18 Should Minimum Wage be Raised Pros and Cons

In the United States, the Federal minimum wage is $7.25 per hour. That wage was established in 2009 by the Fair Labor Standards Act. Tipped employees must receive $2.13 per hour in cash wages and ensure that the $7.25 per hour minimum is met.

The minimum wage laws in the United States at the state level, however, are very different. There are currently 29 states which mandate a higher minimum wage than the national minimum. Eight states have legislation which requires the minimum wage to rise through automatic adjustments.

There are even two states that have a lower minimum wage compared to the national rate, though the $7.25 would still be required there. Washington State current has the highest state minimum wage, at $11.50 per hour, as of 2018. Here are the pros and cons which are associated with raising the minimum wage.

List of the Pros of Raising the Minimum Wage

1. It allows workers to have a wage that keeps pace with the rate of inflation.
When the federal minimum wage was raised to $7.25 per hour in 2009, it had risen 41% in total value since 2005. Even with the increase in the minimum wage, the actual value of wages earned at that level were 7.8% lower than what the minimum wage in 1967 happened to be. In 2011, the minimum wage reflected just 37% of what the average worker earned in the United States. Raising the minimum wage gives families the chance to keep their wages at the pace of inflation, which maintains their spending power.

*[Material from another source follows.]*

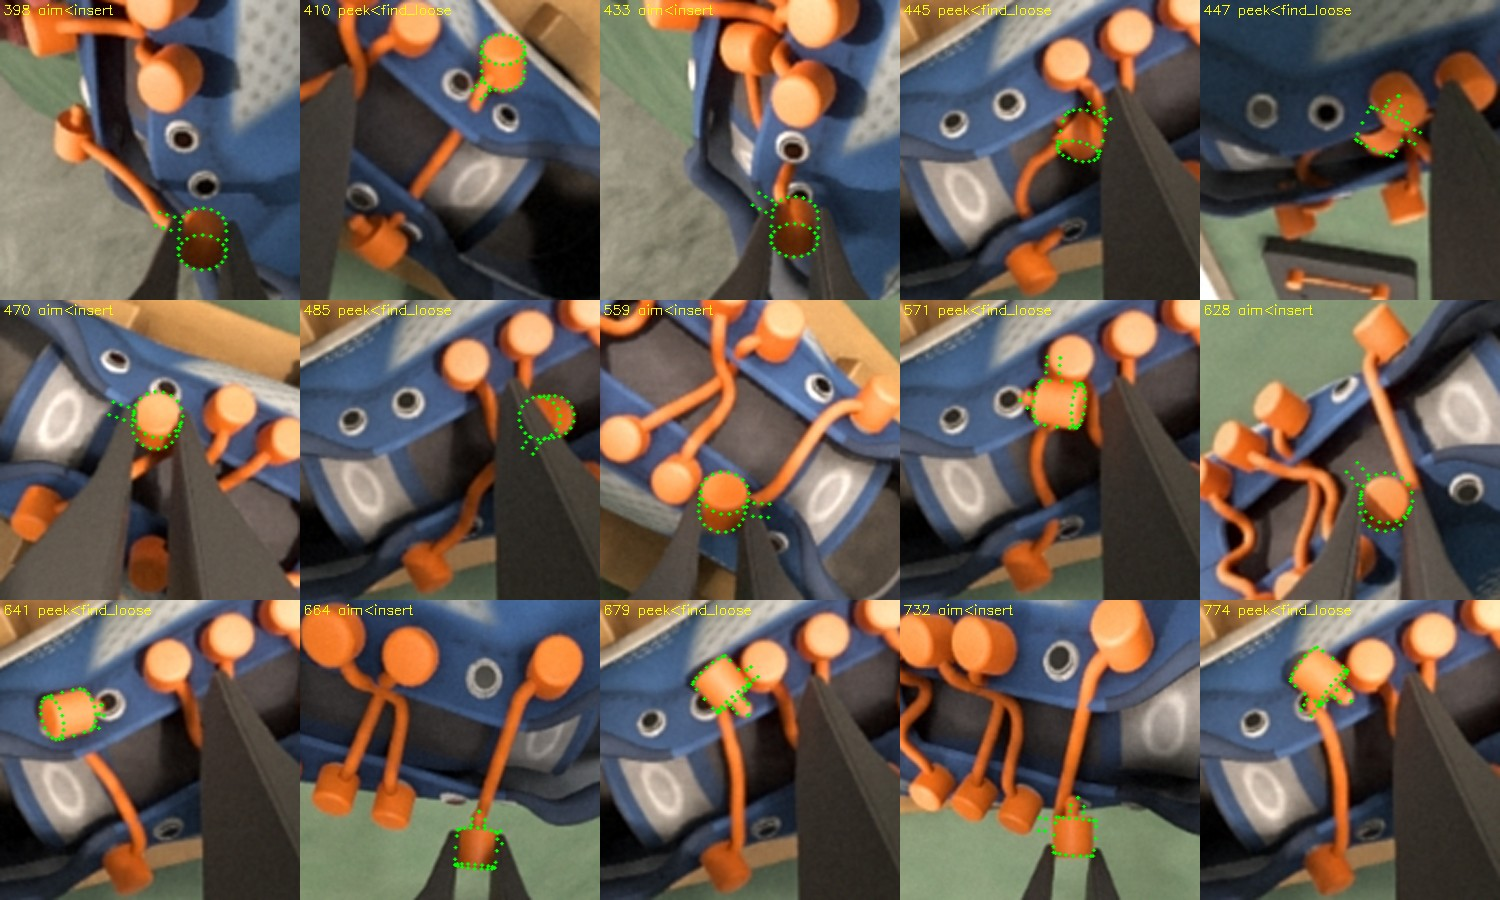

2. It gives workers more localized spending power.
Raising the minimum wage helps to increase revenues within each community. Local dollars have almost twice the direct and indirect value when compared to money spend outside of the community. That means the people who need the money gain the opportunity to meet their basic needs more effectively. As money is spent, more people down the chain of purchasing gain these benefits as well.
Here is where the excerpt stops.